The likely best entity for accumulating portfolio income and deducting fringe benefits is a C corporation.
"10. When can a C corporation be recommended?
The following are the three most advantageous situations:
* There is a need to reinvest profits for reasons such as capital expansion. Limited income splitting can occur, resulting in the C corporation obtaining the benefit of the 15% and 25% tax brackets on the first $75,000 of taxable income.
In addition, there is the availability of excluding 70% of the dividend income of publicly-traded stocks as a result of the dividends received deduction. This is beneficial for nonappreciating securities being held for investment by the corporation (e.g., preferred stock).
* The full deductibility of the type of fringe benefits (principally health insurance including dental, optical, and long-term care or nursing home coverage) is not available to the owners of partnerships, S corporations, and LLCs having more than a two percent interest.
* A corporation formed in a state without a corporate income tax (e.g., Nevada) can be funded with money and assets in order to lend (in a secured manner) or lease to a corporation in a state where business operations are being conducted. This can reduce the corporate income taxes in the latter state by shifting income in the form of deductions such as interest and lease payments, or perhaps royalties and licensing fees, to the corporation in the state without taxation.

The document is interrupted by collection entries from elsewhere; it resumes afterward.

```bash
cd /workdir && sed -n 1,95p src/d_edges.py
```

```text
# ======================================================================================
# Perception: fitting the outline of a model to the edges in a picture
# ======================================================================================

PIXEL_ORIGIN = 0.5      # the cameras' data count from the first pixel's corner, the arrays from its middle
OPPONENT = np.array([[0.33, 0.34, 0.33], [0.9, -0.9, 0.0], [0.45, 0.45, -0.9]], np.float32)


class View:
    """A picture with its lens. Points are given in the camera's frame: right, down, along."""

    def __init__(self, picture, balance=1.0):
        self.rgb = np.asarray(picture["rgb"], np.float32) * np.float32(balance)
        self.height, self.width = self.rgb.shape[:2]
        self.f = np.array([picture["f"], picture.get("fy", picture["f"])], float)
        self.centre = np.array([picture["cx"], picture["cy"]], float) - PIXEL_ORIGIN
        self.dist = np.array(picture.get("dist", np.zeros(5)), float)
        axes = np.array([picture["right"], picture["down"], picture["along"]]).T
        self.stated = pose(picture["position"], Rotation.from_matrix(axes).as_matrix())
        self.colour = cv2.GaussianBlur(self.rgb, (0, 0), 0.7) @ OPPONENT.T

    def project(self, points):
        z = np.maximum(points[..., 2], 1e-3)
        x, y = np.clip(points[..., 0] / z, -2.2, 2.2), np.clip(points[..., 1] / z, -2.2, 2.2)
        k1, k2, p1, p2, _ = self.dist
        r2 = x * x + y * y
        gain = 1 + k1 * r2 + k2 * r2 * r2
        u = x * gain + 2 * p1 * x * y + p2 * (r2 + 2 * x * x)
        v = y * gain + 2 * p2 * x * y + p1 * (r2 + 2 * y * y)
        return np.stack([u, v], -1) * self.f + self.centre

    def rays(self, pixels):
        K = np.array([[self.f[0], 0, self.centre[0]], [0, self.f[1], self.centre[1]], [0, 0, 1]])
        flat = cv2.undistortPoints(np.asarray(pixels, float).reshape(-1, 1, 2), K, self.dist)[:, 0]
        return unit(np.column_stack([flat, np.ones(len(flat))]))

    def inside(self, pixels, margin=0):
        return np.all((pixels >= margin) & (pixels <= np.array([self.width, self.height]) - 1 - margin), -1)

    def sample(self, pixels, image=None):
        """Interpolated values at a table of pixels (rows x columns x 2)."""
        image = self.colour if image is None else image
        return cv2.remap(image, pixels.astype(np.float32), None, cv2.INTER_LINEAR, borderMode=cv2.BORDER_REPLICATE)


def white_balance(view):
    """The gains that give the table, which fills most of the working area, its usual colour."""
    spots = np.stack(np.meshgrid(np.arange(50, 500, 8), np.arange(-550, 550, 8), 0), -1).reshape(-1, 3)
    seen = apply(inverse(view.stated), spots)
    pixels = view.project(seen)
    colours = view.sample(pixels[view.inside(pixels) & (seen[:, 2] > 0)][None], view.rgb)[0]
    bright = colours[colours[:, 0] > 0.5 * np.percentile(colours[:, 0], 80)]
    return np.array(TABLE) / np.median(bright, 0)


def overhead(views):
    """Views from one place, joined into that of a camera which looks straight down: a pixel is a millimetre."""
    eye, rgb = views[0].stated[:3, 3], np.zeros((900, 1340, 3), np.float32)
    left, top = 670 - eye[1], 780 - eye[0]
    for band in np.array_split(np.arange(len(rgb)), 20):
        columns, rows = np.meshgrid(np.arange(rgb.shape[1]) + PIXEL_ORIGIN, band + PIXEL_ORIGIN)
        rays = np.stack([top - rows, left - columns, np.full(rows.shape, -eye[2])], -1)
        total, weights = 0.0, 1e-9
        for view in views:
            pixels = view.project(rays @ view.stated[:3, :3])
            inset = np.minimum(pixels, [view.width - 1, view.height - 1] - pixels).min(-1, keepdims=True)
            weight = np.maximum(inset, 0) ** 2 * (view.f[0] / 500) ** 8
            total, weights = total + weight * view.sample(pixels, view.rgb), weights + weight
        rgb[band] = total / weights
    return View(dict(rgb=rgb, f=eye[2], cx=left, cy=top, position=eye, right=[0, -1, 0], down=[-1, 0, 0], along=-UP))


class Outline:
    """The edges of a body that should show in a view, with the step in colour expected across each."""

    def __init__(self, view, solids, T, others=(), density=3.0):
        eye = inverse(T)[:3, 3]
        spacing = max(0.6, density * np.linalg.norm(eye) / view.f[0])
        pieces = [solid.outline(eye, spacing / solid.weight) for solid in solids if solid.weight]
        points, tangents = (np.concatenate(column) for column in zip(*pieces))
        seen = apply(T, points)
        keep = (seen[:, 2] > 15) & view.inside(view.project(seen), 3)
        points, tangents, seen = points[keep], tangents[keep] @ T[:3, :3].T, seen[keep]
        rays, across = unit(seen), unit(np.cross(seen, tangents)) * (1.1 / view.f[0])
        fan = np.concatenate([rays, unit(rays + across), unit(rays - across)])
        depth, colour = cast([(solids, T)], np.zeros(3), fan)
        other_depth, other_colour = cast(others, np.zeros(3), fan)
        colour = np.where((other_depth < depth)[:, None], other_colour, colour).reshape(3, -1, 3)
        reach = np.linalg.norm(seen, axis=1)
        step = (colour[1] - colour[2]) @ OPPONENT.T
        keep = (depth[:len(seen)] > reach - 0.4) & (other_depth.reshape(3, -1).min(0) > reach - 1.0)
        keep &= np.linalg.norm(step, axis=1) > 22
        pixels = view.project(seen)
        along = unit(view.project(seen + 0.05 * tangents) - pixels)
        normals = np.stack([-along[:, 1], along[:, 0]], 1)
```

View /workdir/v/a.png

This strategy can be utilized provided a bona fide corporate office presence exists in the tax-free state (e.g. a Nevada corporate resident agent headquartered in Carson City). Though the implications of any applicable unitary tax must be considered, Federal law prohibits states from taxing interstate commerce when activity (such as from the corporation formed in the tax-free state) is limited in the high tax state to such activities as the solicitation of orders. This concept was expanded in 1992 by the U.S. Supreme Court case Wisconsin Department of Revenue vs. Wrigley, in which the Court ruled that "solicitation" includes ancillary activities such as recruiting, training, and evaluating an in-state sales force."
Especially in regard to your desire to be eligible for and able to deduct group health insurance the C corporation is the only entity. Owners of partnerships, S corporations, and LLCs having more than a two percent interest are not permitted to deduct fringe benefits in the same manner as C corporation employees.
Likely the best arrangement for office expenses would be an accountable plan to reimburse the employee for the business use of the home (and other expenses).
Having the assets remain in the revocable trust is problematic as the entity has to be the owner of the assets in order to claim the income from the assets. The trust is a separate entity and ownership does have to transfer to the entity as the income can not be assigned from the trust owner to the entity.
This goal is not compatible with an entity that owns the assets and has income for tax purposes from those assets.
Although the provisions of the trust would have to be examined and adhered to there may be a possibility of having an entity (such as a C corporation) be paid fees from the trust to manage the assets of the trust and retain asset ownership by the trust along with the deductions by the corporation. Issues relating to registration and security laws would need to be checked to ensure the entity, or the employees, need not be subject to licensing or other regulation as a manager of investments.
An arrangement that I have seen used for family assets is a limited partnership with the individuals (along with others such as children and grandchildren) as limited partners and a corporation as the general partner. The corporation is wholly owned by the grantor parent and the health insurance is paid by that corporation. There is not much difference in using an S corporation or C corporation for that purpose in my experience. This structure can be effectively used to gift partnership interests to the child and grandchild partners each year up to the annual gift exclusion.
Hopefully this provides some possible choices for structure that you can discuss with your tax practitioner that can advise, with all the facts, what may be best in your case.
Please ask if you need more discussion or clarification.